In India, this recognition is already producing its own solutions. Organisations such as Gram Oorja operate community solar microgrids governed by Village Energy Committees, often women-led, that set tariffs and manage operations in communities where the national grid is absent or unreliable. On 30 March 2026, the day this paper was written, India’s Deccan Chronicle published an article proposing village-level microgrids owned by gram panchayats as a path to energy self-governance, arguing that villages should produce, manage, and trade electricity rather than merely consume it. The democratic impulse behind community energy is not a European invention. It surfaces independently, in different forms, wherever people conclude that who owns the energy system determines who benefits from it. The justice frame in India is about access rather than ownership, but the underlying principle converges: energy governance should be shaped by those it serves. Both frames are necessary, and a transition that claims to be just must hold them together, even when they pull in different directions.

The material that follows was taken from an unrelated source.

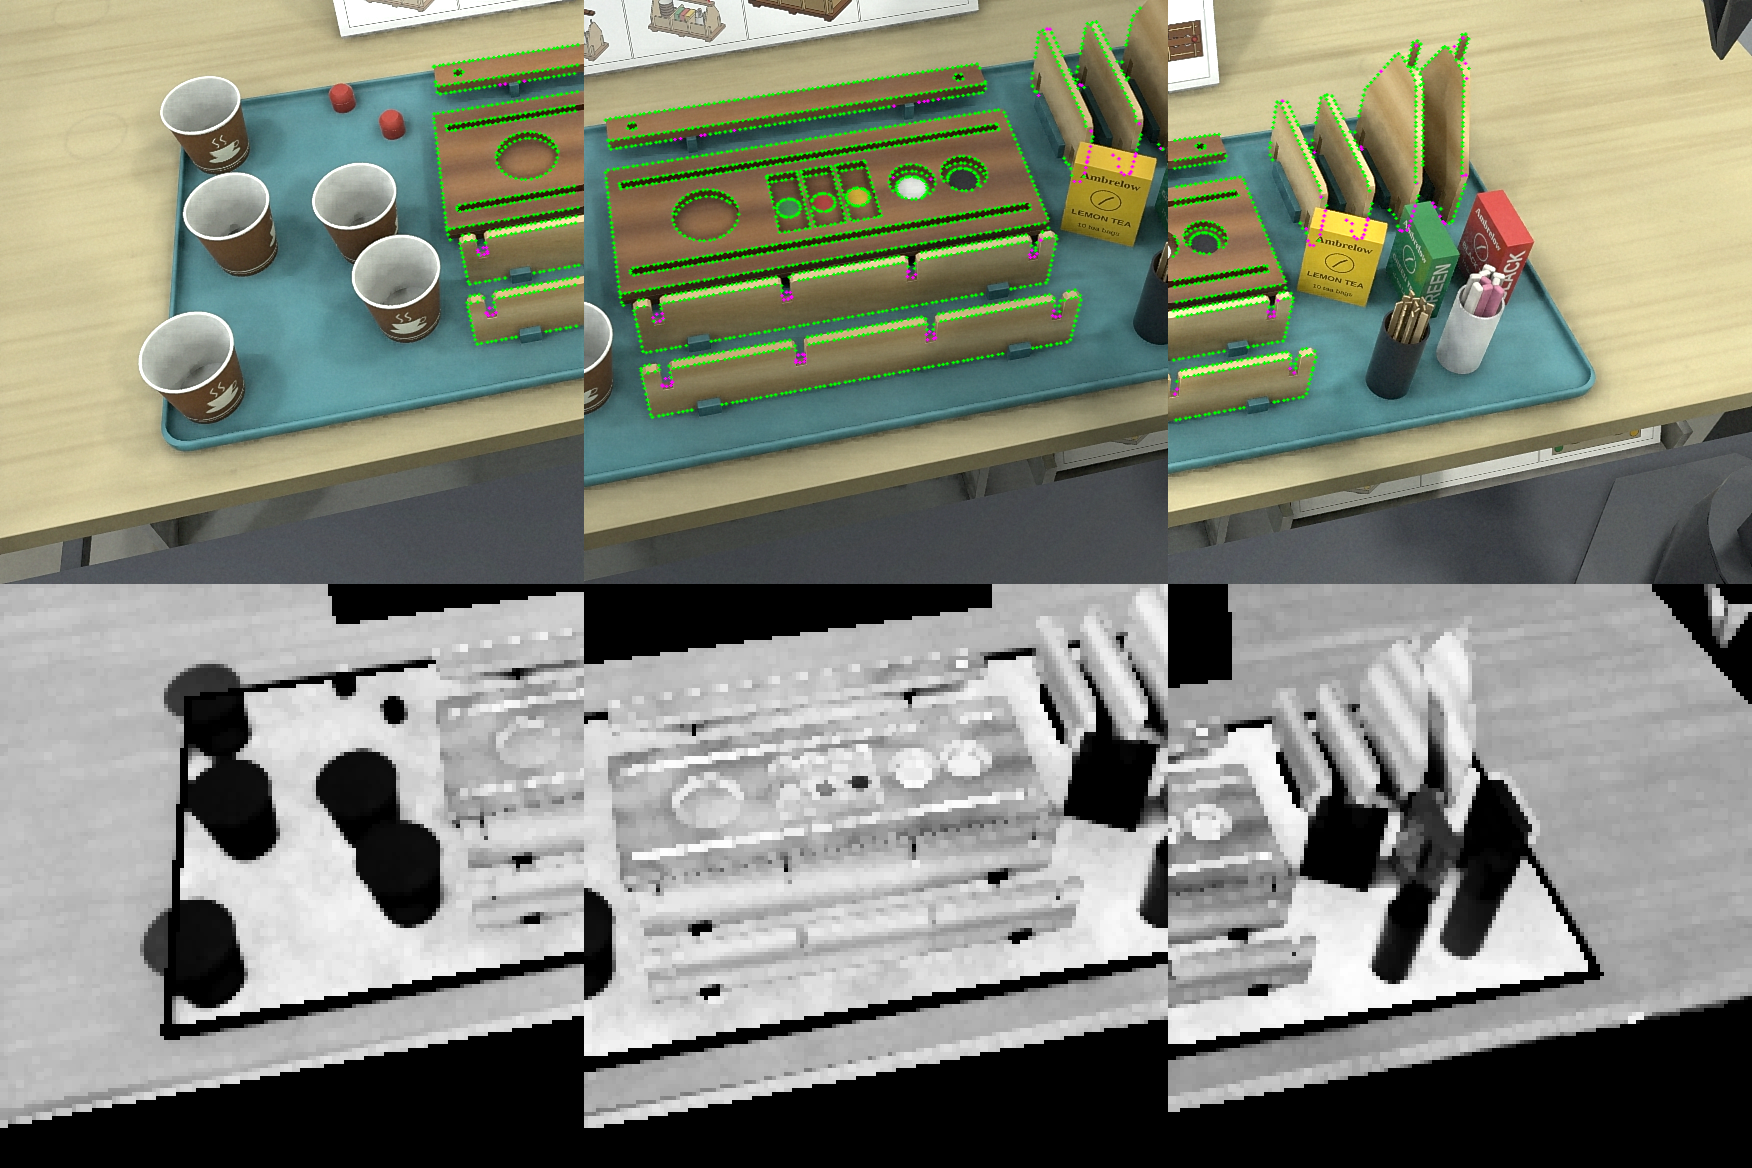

* Edited in July 2026 to update the essay’s numbers to the current Project Drawdown Explorer’s annual figures and link the utility-scale page.
References
Chambers & Partners (2026). Renewable Energy 2025 - Netherlands: Trends and Developments.
European Commission (2025). 10th State of the Energy Union Report.
Hermans, S. (2026). Parliamentary Letter on Grid Congestion Campaign (Aansluitoffensief netcongestie), 4 February 2026.
Lokale Energie Monitor / HIER (2024). Annual report on Dutch energy cooperatives. Published in partnership with Energie Samen.
Neij, L. et al. (2025). ‘Energy communities - lessons learnt, challenges, and policy recommendations.’ Oxford Open Energy, Volume 4.
Project Drawdown (2026). Drawdown Explorer: ‘Deploy Distributed Solar PV’ and ‘Deploy Utility-Scale Solar PV.’
Regen Studio (2026). ‘A Smart Energy Community on Scheveningen Beach.’ Published 17 February 2026.
Sen, A. (1999). Development as Freedom. Oxford University Press.
TNO (2026). ‘Flexibility for a resilient mobility transition.’ Published February 2026.
UK Government (2026). Local Power Plan. Department for Energy Security and Net Zero / Great British Energy. Published 10 February 2026.
Windpowernl (2024). ‘More projects by Dutch energy cooperatives in 2023 despite decline in suitable sites.’ Published 22 March 2024.